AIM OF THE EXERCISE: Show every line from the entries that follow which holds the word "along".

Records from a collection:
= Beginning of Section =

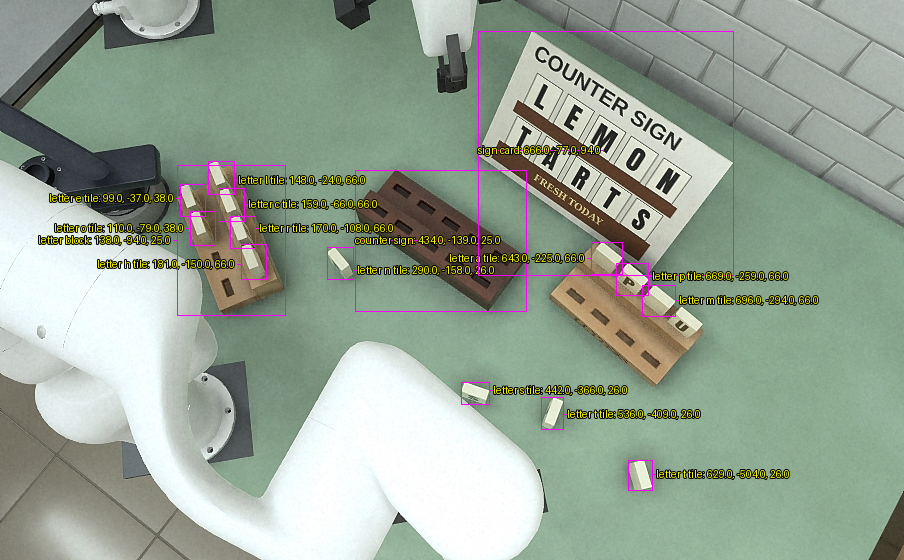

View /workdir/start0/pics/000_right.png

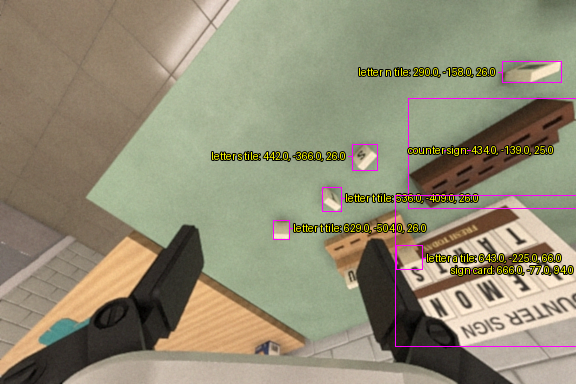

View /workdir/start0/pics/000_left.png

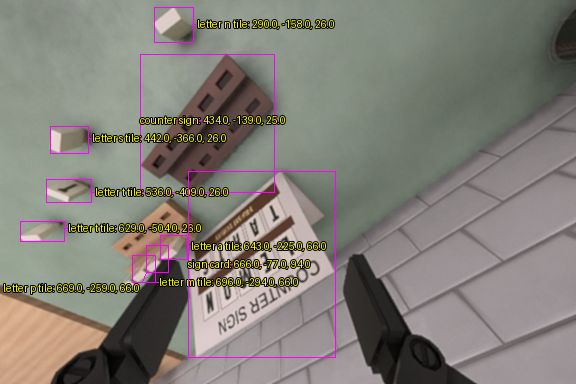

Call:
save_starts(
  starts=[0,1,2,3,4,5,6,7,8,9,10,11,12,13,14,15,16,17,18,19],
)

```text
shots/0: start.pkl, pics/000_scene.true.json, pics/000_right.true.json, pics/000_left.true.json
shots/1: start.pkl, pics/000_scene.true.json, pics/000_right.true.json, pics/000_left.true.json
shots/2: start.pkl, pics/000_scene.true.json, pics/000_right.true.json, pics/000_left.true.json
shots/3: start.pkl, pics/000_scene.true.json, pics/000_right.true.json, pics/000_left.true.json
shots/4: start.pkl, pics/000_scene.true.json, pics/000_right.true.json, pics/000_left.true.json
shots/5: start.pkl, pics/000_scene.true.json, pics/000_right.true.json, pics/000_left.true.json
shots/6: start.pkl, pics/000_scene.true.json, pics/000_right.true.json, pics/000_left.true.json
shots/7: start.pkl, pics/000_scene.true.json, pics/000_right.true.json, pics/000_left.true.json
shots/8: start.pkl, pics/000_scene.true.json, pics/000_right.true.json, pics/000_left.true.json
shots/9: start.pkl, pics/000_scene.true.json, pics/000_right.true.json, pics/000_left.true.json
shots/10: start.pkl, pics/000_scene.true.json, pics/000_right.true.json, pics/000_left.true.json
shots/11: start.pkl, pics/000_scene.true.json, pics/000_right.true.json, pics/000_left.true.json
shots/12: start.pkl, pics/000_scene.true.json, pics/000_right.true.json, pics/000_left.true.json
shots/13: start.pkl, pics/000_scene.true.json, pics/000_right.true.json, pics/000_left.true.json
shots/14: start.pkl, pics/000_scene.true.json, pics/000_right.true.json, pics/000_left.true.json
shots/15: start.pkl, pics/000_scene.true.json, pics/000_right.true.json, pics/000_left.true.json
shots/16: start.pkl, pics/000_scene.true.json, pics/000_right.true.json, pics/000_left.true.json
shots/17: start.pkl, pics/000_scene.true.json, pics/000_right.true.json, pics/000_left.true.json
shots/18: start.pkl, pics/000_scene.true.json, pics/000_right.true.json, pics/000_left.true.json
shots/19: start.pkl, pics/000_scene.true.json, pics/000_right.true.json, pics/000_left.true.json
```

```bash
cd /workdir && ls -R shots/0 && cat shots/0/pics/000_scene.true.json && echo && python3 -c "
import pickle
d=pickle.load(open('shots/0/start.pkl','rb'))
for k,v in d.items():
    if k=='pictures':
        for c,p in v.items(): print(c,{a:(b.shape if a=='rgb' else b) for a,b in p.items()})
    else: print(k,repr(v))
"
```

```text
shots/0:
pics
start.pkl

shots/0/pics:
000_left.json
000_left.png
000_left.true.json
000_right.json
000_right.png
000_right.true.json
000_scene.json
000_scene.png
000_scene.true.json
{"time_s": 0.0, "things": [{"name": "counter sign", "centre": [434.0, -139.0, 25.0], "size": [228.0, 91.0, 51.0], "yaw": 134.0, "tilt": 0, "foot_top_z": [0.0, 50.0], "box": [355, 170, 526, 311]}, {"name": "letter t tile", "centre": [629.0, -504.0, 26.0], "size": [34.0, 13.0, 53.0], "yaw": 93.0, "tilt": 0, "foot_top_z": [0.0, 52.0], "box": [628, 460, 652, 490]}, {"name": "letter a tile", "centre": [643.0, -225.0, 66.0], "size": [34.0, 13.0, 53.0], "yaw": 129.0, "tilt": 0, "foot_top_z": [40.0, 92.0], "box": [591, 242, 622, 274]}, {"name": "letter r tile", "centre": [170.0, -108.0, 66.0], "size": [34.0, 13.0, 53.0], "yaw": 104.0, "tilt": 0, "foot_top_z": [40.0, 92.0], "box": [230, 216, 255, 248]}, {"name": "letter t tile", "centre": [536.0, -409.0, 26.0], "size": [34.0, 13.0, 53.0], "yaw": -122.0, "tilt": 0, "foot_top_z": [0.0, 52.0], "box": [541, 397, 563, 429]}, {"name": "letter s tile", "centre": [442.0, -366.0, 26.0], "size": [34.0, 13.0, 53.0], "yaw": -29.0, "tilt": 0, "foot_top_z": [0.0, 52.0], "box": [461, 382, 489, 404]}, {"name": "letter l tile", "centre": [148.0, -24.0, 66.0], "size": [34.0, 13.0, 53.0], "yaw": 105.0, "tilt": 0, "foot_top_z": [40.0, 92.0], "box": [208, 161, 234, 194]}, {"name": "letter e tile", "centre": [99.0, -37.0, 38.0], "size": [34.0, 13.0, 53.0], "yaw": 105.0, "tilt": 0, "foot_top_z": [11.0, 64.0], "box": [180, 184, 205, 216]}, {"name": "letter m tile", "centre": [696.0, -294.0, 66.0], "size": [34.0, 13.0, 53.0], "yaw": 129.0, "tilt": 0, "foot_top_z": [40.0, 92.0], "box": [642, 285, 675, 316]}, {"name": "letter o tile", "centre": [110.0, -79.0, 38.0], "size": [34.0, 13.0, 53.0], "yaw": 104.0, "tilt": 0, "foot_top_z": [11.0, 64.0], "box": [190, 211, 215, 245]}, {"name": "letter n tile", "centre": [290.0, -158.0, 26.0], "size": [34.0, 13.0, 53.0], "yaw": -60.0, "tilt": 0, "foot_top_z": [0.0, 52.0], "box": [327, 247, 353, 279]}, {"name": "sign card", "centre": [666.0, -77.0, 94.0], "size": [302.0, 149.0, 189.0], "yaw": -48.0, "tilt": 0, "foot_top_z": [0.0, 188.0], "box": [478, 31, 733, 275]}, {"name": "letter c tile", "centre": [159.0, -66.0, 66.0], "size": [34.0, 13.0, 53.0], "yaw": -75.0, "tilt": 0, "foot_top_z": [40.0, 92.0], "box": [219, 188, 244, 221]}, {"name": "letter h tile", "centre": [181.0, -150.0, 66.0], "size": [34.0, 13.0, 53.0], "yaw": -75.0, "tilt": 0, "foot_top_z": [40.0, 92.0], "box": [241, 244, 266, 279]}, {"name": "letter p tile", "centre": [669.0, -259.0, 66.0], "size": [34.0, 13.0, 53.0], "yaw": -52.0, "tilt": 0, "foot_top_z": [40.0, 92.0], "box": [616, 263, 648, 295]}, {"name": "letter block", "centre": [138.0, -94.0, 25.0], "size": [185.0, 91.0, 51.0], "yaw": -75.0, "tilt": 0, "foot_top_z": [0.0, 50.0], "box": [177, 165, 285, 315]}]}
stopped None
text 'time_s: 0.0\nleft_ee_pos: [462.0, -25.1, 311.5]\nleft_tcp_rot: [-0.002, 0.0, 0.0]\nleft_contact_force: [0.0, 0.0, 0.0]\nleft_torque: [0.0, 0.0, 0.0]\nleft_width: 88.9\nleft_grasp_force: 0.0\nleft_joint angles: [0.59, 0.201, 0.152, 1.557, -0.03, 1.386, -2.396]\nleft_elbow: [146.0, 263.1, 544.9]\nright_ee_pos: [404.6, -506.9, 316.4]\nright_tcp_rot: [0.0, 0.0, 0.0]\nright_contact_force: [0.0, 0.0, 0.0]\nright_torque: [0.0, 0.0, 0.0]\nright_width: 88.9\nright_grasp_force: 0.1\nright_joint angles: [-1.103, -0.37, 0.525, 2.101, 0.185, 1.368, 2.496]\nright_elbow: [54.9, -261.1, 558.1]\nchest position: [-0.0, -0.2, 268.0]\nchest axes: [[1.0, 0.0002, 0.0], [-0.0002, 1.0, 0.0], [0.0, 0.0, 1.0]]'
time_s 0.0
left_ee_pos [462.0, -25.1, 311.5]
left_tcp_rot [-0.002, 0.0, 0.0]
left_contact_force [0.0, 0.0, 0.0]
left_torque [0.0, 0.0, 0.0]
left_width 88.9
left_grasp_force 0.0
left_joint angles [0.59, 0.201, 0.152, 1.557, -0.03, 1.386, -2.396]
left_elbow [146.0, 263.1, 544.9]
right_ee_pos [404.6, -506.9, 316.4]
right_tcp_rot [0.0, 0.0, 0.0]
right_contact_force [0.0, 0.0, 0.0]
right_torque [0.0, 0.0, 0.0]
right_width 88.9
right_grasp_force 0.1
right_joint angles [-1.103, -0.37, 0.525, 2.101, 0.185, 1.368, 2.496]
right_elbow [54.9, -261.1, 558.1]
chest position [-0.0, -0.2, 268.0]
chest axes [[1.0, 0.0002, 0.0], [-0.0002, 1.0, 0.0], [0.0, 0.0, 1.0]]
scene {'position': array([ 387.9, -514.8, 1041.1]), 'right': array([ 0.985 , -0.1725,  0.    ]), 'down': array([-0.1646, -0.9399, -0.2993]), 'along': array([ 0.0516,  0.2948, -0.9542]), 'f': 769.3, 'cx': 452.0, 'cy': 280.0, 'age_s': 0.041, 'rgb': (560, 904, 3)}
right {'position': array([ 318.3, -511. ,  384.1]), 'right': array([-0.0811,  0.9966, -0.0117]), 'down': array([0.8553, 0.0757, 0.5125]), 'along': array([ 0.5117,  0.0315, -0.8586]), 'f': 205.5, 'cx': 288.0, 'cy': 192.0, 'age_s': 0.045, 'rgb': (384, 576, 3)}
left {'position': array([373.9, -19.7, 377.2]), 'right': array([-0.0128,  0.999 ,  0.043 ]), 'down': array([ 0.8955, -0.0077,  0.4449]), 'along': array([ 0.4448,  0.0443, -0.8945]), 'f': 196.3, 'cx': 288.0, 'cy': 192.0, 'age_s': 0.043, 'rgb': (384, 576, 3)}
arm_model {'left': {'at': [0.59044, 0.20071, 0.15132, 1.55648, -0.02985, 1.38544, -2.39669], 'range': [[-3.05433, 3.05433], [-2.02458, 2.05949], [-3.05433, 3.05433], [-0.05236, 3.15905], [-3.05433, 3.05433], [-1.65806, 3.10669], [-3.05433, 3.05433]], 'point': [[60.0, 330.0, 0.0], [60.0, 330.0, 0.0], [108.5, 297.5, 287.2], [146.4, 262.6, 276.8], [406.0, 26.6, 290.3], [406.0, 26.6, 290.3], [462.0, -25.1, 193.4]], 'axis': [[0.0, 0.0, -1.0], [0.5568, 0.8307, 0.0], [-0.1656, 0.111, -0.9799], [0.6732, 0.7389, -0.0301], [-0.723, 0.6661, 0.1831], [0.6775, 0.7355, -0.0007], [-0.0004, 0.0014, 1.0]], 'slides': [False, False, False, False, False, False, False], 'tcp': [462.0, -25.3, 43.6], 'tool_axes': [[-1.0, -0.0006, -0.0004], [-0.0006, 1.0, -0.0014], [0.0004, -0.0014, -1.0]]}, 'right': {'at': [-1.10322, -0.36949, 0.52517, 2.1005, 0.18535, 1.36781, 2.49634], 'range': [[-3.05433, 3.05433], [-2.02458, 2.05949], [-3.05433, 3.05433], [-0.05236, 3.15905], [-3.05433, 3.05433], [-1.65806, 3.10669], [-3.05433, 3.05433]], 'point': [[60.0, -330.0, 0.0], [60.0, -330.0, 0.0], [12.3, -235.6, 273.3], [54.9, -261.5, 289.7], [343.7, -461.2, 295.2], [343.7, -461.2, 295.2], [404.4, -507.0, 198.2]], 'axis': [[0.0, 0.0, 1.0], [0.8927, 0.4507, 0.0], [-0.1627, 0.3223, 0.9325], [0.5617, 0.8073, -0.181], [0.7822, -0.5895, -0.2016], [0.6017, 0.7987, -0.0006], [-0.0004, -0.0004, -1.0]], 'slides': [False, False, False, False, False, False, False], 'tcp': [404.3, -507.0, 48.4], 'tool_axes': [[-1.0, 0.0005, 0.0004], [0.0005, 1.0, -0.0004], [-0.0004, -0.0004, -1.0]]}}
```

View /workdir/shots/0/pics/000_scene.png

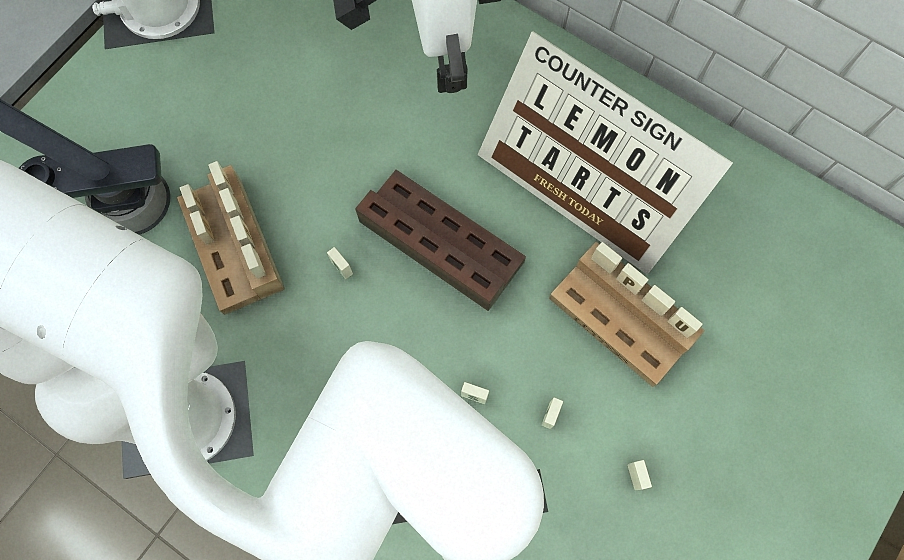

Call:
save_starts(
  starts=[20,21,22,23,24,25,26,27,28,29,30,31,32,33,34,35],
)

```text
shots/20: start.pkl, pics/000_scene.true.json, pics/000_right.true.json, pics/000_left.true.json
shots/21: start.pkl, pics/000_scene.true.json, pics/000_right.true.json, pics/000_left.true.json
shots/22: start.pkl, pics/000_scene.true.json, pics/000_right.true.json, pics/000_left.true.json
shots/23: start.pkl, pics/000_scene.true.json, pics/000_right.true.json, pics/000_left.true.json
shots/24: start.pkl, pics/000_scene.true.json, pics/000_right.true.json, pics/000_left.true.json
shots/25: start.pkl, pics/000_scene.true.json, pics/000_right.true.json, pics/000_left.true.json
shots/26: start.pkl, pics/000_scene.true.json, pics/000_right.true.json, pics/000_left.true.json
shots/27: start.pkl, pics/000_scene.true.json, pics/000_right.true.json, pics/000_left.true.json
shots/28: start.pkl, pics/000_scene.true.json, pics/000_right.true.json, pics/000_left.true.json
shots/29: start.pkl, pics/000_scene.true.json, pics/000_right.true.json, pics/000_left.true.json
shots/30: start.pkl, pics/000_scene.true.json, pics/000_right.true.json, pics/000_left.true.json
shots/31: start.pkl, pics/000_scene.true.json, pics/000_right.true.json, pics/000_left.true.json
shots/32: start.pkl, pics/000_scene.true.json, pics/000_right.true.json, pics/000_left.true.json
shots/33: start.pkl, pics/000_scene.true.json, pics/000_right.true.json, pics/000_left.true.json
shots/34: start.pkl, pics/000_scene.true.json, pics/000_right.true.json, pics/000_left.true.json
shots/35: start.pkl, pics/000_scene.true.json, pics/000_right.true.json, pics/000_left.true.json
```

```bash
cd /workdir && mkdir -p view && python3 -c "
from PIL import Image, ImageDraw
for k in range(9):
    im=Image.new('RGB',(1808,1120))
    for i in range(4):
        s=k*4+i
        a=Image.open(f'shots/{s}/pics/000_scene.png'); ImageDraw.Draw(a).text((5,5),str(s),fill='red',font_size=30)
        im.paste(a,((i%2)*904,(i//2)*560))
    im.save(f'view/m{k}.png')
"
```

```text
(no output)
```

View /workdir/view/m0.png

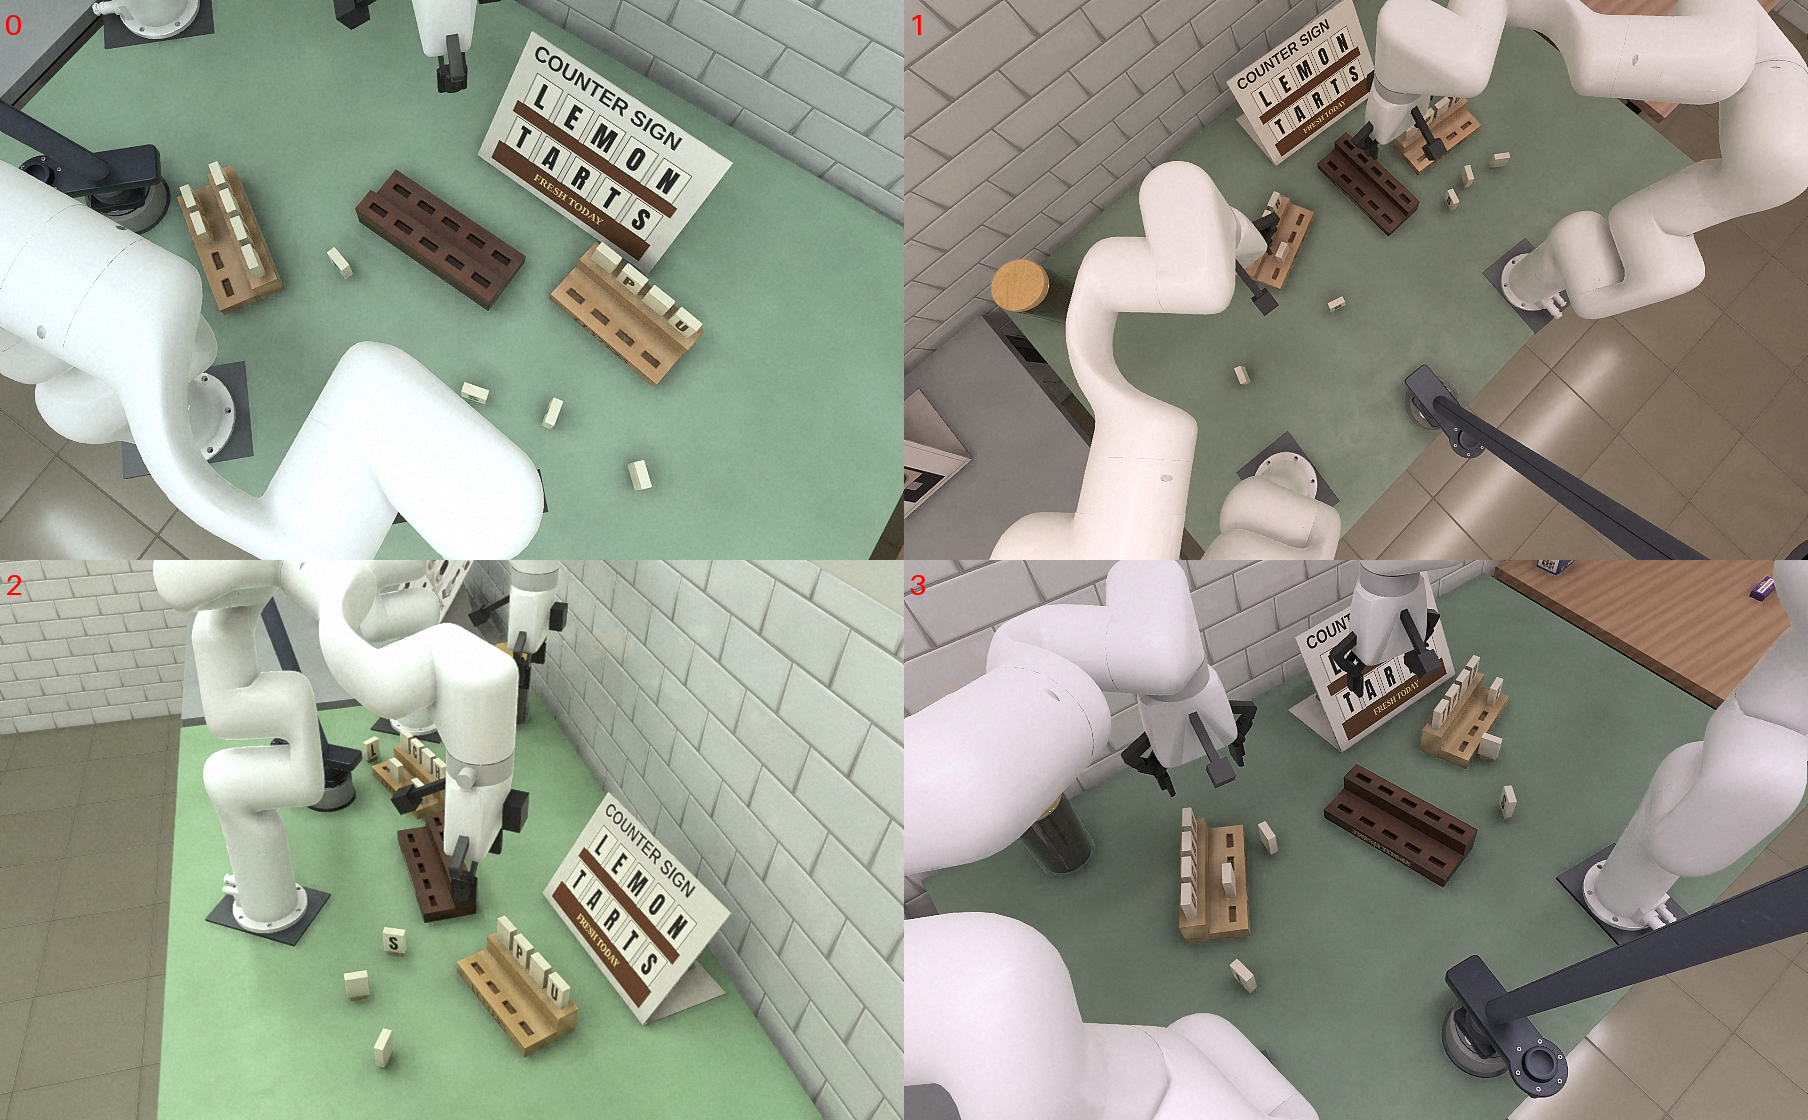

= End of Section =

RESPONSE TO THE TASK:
scene {'position': array([ 387.9, -514.8, 1041.1]), 'right': array([ 0.985 , -0.1725,  0.    ]), 'down': array([-0.1646, -0.9399, -0.2993]), 'along': array([ 0.0516,  0.2948, -0.9542]), 'f': 769.3, 'cx': 452.0, 'cy': 280.0, 'age_s': 0.041, 'rgb': (560, 904, 3)}
right {'position': array([ 318.3, -511. ,  384.1]), 'right': array([-0.0811,  0.9966, -0.0117]), 'down': array([0.8553, 0.0757, 0.5125]), 'along': array([ 0.5117,  0.0315, -0.8586]), 'f': 205.5, 'cx': 288.0, 'cy': 192.0, 'age_s': 0.045, 'rgb': (384, 576, 3)}
left {'position': array([373.9, -19.7, 377.2]), 'right': array([-0.0128,  0.999 ,  0.043 ]), 'down': array([ 0.8955, -0.0077,  0.4449]), 'along': array([ 0.4448,  0.0443, -0.8945]), 'f': 196.3, 'cx': 288.0, 'cy': 192.0, 'age_s': 0.043, 'rgb': (384, 576, 3)}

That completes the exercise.